Re: Global variable for whole application.
Re: Global variable for whole application.
- Subject: Re: Global variable for whole application.
- From: Brian Willoughby <email@hidden>
- Date: Thu, 19 Apr 2007 16:54:48 -0700
Don't forget that you can subclass NSApplication and tell IB and
Xcode to use your subclass instead of the generic class. You can
access application-global information through NSApp, a global
variable present in all AppKit programs. Sometimes I wrap user
defaults in application methods so that I can enforce behaviors.

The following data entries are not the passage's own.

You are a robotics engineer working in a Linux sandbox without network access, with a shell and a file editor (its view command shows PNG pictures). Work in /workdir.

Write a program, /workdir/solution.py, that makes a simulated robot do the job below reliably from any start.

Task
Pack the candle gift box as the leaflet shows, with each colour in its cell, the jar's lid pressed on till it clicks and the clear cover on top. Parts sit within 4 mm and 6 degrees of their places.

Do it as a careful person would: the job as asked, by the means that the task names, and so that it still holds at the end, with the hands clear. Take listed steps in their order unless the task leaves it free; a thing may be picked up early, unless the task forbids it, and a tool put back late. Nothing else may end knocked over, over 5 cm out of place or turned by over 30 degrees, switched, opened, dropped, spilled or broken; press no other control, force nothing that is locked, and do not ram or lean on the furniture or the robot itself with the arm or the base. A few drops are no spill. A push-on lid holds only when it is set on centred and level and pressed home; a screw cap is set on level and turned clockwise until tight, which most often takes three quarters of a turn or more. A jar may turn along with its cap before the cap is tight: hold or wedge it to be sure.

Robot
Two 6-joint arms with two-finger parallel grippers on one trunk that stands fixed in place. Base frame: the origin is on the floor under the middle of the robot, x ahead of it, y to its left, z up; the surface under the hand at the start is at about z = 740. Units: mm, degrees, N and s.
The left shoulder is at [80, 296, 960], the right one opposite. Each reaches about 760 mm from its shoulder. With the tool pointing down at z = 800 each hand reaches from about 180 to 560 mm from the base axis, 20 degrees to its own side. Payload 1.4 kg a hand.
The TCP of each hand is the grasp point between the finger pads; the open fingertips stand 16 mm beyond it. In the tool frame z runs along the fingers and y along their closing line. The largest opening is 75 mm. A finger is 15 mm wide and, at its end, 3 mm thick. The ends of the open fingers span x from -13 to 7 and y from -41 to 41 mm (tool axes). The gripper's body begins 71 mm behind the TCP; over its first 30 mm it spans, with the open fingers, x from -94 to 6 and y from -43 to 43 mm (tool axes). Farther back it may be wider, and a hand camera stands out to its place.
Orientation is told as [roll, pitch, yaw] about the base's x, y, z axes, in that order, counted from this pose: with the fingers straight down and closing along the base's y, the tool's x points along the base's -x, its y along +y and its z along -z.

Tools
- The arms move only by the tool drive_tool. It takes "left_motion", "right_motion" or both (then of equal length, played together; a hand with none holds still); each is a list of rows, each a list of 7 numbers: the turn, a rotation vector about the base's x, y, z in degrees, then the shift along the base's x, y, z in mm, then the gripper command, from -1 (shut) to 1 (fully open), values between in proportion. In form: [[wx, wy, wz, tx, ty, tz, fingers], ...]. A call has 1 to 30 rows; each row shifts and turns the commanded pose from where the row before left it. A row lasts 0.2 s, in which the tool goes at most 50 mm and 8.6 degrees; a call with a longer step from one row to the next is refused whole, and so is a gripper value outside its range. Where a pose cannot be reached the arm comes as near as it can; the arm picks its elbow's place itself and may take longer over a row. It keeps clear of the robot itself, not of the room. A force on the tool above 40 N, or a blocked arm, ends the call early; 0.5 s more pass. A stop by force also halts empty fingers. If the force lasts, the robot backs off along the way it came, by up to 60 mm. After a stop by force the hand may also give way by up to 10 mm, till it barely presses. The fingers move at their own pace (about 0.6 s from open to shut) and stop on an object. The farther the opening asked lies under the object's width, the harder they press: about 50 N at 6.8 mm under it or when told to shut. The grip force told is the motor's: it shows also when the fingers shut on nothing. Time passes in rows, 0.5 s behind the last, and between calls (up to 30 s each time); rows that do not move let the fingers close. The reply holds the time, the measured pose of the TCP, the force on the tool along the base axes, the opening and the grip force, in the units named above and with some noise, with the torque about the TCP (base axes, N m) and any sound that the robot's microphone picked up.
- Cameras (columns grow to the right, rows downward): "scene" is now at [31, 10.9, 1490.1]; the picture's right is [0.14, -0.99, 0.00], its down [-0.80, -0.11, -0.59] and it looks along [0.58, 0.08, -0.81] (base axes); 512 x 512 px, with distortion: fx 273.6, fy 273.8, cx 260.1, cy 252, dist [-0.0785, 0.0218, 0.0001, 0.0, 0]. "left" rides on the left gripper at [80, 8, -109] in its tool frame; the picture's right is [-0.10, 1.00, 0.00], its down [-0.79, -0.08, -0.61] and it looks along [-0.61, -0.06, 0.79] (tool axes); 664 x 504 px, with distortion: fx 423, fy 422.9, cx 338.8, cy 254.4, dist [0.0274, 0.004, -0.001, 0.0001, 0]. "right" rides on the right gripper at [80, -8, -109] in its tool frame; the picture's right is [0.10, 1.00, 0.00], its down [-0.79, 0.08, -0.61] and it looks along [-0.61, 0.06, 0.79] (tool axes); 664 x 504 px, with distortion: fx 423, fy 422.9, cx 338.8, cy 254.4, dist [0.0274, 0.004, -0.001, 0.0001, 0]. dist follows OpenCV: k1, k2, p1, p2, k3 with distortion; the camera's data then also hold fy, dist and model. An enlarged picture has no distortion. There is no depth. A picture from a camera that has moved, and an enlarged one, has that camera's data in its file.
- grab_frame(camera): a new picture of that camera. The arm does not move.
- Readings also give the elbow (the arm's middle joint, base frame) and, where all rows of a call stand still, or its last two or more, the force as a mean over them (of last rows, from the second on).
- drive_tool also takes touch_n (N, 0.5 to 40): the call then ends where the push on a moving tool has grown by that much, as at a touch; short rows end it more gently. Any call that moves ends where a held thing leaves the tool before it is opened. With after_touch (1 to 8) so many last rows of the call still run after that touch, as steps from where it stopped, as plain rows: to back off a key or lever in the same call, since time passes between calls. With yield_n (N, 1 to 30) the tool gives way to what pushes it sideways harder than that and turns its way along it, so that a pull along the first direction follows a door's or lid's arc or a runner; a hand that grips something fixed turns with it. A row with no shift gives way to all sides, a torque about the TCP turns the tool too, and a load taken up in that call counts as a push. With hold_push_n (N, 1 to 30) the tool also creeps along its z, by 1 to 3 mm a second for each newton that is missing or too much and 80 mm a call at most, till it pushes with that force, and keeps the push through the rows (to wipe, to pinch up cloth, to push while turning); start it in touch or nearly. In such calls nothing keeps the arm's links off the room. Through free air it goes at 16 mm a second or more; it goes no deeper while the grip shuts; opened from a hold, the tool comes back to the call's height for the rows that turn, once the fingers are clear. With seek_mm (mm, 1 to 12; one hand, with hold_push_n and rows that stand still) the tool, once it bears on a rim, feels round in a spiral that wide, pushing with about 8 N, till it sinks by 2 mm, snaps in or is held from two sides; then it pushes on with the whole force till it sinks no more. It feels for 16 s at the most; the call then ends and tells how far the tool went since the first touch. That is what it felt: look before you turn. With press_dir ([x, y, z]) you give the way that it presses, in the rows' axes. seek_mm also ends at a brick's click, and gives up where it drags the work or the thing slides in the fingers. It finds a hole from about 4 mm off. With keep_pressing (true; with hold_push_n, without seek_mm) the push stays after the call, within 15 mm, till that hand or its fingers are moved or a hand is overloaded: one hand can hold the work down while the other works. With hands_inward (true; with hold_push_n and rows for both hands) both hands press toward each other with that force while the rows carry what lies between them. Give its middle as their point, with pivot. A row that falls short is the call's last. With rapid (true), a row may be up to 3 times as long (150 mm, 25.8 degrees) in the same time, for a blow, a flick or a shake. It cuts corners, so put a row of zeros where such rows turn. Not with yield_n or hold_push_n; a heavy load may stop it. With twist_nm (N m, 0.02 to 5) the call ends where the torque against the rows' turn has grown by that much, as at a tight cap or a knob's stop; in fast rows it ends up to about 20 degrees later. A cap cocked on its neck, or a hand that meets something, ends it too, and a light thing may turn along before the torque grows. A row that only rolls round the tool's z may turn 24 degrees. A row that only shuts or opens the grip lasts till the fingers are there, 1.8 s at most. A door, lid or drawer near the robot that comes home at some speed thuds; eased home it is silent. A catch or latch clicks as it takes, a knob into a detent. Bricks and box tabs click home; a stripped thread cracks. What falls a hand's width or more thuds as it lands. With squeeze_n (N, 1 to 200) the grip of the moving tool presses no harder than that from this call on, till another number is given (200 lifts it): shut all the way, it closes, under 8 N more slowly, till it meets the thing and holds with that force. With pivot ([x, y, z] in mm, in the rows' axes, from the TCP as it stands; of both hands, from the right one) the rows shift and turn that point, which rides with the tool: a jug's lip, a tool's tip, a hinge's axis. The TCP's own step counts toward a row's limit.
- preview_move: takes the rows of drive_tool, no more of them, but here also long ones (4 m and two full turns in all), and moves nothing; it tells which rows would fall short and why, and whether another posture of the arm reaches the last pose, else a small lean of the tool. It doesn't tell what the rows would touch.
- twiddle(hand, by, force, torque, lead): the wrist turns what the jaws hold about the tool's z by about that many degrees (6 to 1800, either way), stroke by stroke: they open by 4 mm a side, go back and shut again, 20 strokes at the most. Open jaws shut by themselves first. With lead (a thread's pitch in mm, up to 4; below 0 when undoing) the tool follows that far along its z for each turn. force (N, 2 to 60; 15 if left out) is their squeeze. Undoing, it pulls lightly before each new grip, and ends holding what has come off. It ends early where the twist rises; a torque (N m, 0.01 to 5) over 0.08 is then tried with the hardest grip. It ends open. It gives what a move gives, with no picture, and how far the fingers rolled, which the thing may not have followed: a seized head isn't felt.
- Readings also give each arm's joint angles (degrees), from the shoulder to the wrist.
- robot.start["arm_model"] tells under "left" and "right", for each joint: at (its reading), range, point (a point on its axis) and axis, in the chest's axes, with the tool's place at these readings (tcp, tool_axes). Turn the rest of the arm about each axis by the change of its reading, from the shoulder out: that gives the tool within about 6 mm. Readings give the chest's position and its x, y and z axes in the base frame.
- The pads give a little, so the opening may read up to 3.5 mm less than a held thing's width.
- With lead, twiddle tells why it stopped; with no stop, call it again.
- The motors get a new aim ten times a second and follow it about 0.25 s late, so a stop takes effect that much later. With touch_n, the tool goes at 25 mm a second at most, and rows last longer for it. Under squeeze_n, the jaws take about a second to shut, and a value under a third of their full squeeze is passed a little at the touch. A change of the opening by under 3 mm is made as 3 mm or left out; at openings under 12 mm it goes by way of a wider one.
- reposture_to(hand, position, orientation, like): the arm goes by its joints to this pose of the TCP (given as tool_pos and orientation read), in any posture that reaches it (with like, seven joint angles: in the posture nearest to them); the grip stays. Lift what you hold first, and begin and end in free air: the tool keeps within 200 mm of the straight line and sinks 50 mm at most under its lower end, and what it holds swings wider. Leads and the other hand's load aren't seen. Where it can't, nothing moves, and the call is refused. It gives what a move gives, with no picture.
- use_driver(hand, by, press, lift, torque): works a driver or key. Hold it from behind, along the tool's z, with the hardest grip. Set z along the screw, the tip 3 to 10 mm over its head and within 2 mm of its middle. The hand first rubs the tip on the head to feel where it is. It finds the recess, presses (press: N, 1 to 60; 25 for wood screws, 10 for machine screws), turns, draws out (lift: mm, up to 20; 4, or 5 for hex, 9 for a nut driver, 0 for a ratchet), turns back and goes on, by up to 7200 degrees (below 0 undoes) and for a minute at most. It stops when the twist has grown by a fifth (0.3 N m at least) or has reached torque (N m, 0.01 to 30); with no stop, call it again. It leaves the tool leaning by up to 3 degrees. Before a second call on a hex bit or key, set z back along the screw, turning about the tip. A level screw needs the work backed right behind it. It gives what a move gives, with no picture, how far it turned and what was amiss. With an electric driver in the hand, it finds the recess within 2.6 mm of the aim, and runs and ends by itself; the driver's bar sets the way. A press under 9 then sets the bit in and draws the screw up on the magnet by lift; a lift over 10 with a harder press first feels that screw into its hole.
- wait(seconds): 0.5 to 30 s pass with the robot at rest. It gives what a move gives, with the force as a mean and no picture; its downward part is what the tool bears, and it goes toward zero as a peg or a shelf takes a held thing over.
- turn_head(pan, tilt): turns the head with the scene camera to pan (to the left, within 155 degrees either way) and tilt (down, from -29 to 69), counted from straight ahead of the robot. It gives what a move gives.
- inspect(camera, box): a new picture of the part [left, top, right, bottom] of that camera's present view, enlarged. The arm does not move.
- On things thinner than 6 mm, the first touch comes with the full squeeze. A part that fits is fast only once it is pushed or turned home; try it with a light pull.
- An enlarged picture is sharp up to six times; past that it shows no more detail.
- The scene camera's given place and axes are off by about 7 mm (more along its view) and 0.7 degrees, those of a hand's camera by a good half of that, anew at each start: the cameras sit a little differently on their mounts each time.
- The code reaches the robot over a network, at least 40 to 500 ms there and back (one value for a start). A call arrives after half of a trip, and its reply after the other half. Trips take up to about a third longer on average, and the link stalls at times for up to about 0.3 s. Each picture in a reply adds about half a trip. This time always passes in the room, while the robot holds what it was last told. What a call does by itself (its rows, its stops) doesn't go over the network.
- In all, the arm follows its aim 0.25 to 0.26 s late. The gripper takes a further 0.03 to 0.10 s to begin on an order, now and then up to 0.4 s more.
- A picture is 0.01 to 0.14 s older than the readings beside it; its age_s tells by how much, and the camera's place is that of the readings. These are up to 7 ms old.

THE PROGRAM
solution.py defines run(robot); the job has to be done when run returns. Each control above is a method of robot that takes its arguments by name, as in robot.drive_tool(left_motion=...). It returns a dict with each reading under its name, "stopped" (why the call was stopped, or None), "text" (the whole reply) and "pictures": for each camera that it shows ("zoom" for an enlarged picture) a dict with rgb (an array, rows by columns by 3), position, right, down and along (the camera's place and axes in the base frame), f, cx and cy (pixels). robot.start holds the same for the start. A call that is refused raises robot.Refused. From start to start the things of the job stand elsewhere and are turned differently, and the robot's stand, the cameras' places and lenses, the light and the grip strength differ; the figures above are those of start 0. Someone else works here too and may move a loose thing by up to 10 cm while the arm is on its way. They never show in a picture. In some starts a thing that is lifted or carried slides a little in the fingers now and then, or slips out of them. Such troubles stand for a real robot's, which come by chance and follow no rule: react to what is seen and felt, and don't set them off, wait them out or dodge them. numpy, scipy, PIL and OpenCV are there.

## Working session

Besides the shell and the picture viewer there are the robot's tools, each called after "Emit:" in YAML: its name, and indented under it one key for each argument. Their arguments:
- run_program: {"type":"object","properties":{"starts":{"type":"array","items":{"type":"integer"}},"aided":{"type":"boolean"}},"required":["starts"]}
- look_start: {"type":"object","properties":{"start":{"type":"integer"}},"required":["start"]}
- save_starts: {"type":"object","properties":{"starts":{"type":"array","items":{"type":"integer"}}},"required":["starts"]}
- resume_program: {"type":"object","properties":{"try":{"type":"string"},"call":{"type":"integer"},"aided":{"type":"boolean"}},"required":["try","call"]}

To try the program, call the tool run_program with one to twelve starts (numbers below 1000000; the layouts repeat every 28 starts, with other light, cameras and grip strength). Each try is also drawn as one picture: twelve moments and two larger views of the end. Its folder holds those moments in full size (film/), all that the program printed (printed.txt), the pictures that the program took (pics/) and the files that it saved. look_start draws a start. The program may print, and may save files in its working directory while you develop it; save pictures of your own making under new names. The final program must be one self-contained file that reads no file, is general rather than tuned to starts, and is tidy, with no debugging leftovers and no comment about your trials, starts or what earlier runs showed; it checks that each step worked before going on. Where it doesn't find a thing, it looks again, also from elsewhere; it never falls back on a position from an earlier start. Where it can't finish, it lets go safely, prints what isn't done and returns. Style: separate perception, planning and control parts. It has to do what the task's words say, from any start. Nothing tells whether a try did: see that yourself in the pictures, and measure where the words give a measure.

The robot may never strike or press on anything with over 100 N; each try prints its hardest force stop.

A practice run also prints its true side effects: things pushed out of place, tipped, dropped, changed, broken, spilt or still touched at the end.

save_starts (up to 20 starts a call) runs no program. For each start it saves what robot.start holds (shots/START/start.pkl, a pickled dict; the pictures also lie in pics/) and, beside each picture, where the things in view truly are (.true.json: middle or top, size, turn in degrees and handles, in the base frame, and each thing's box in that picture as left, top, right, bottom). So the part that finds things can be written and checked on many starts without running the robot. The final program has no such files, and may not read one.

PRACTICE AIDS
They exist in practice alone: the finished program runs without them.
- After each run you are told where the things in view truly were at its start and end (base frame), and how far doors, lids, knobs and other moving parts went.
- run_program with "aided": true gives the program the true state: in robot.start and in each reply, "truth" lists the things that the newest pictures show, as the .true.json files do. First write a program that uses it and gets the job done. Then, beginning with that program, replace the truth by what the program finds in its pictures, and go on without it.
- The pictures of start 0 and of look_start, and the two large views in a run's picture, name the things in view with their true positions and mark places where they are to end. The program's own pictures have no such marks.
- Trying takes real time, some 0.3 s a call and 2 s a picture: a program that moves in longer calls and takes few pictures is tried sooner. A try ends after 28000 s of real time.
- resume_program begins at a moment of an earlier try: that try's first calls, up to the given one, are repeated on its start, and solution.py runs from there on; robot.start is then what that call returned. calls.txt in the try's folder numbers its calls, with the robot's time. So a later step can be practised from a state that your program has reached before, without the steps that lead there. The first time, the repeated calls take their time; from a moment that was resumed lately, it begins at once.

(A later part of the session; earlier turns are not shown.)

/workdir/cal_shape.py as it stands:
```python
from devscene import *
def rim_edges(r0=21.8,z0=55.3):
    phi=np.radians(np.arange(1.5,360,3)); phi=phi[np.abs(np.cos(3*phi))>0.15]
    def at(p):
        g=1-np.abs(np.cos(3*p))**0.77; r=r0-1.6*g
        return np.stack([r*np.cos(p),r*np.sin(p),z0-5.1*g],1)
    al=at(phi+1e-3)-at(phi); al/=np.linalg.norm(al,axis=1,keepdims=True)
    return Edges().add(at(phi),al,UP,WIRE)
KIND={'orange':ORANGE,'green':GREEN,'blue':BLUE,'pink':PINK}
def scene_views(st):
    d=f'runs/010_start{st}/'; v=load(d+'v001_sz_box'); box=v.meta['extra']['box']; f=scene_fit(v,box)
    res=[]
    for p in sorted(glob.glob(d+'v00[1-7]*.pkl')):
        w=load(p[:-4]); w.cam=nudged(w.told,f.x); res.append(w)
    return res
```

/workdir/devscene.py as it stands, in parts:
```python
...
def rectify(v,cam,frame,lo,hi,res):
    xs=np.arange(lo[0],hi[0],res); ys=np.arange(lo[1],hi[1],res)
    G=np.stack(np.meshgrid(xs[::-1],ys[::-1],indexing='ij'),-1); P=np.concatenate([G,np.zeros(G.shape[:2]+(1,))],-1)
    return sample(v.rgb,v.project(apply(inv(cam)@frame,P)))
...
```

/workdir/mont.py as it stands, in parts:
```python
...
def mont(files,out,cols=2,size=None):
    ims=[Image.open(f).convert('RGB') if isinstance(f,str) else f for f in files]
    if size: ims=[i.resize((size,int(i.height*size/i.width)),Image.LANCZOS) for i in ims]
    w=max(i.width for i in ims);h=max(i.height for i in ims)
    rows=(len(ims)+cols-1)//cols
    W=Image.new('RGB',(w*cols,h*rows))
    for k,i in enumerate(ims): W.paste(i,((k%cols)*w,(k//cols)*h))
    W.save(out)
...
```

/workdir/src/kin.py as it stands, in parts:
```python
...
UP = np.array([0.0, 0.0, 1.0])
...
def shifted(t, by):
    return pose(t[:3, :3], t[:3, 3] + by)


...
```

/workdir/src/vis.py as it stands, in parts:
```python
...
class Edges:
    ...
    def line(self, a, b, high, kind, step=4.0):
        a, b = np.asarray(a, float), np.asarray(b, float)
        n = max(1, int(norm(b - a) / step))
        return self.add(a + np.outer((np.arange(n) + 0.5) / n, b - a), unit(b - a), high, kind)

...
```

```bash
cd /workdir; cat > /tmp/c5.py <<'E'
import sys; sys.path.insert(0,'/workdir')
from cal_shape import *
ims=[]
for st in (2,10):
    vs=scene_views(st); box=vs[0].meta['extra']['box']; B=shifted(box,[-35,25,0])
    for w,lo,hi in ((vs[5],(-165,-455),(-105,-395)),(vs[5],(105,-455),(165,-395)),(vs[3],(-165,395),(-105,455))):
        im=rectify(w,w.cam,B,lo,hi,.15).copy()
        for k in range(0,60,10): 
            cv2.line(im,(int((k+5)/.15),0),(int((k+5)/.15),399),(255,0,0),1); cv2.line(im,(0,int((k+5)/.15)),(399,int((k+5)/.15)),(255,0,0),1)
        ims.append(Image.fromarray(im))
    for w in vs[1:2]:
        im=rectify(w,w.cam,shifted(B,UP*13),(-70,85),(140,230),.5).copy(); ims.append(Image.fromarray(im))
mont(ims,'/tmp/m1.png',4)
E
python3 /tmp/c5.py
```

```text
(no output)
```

Overall, this is great for code which is specific to one application
rather than just a group of classes. You can even reuse the
NSApplication for future programs if you write things generically
enough. Before NSDocument was created, I put much of its
functionality in an NSApplication subclass that I used as a basis for
every program I wrote. These days it's less necessary, but still
helpful for enforcing global behavior.
Uli's approach is also good, and would be necessary for a library of
code that might be reused in more than one application. Without
multiple inheritance, it would be unwieldy for every framework to
subclass or categorize NSApplication, so it is better in those cases
to use a singleton.
Lots of object-oriented design pattern options for implementing globals!
Brian Willoughby
Sound Consulting
On Apr 19, 2007, at 02:04, Uli Kusterer wrote:
Am 19.04.2007 um 06:41 schrieb Tony S. Wu:
my approach is to create a class that handles global variables.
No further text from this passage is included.